Un regalo per Massimo

Il documentario si può considerare un regalo di compleanno per Massimo Troisi, che infatti avrebbe compiuto settant’anni quest’anno, il 19 Febbraio scorso.

Mario Martone in “Laggiù qualcuno mi ama” racconta in punta di piedi tutte le storie, le passioni, l’amore secondo Massimo Troisi; e la comicità di Massimo Troisi. Dalla sua Napoli “invasa” e “ammaliata” da Maradona, a tutti i sentimenti che la città partenopea ispira, costruisce ed emana. Fino all’ amicizia con Pino Daniele e la canzone “Quando”

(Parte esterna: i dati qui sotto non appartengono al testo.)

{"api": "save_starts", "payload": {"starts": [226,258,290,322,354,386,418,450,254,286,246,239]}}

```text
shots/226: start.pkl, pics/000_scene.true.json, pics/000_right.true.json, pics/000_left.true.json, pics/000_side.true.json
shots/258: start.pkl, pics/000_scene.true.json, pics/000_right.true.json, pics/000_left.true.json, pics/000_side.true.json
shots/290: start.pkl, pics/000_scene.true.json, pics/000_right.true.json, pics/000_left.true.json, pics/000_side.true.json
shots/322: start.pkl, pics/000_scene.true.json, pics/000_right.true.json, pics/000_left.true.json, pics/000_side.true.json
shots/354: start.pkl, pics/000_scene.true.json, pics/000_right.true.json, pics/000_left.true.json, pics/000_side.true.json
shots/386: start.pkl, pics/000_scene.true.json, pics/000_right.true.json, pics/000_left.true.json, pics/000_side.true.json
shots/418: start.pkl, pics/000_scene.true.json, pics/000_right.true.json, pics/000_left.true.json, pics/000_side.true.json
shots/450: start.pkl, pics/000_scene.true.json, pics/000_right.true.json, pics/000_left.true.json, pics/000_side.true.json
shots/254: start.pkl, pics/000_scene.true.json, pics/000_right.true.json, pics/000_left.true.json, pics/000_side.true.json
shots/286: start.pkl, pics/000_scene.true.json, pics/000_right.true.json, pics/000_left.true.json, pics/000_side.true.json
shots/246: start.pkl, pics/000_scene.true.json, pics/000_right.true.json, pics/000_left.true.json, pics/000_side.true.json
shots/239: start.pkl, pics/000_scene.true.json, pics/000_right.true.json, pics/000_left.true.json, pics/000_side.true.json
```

Massimo Troisi e Pino Daniele

I capolavori di Massimo Troisi

Quando si parla di Massimo Troisi vengono in mente i suoi capolavori più noti, dal film “Scusate in ritardo”, “Ricomincio da tre” “Non ci resta che piangere” , “Pensavo fosse amore invece era un calesse, “Il postino”. Scene, battute e dialoghi che piacevolmente attori e spettatori conoscono a memoria, come fosse parte di un patrimonio culturale e artistico sempre vivo, compreso e soprattutto amato; così come i suoi gesti, quelli di Massimo propri del suo essere, attore e uomo.

Massimo Troisi

“Laggiù qualcuno mi ama”: gli amici di Massimo raccontano Massimo

In “Laggiù qualcuno mi ama” troviamo le testimonianze, i racconti di attori e registi che hanno conosciuto/hanno lavorato con Massimo Troisi o si sono ispirati a lui, hanno imparato da lui e dalla sua eredità artistica.

Nel documentario dunque intervengono: Paolo Sorrentino, Ficarra e Picone, Goffredo Fofi, Francesco Piccolo.

Le massime di Massimo

Alcune delle massime di Massimo Troisi, alcune delle sue idee o semplicemente una serie di appunti, nel documentario diventano parti recitate da: Pierfrancesco Favino, Massimiliano Gallo, Valerio Mastandrea, Lino Musella, Silvio Orlando, Luisa Ranieri, Teresa Saponangelo , Toni Servillo.

laggiù qualcuno mi ama trailer

“Il cinema di Troisi è bello perché aveva la forma della vita”. Facciamo questo film per riascoltarlo, rivederlo, stare con lui”.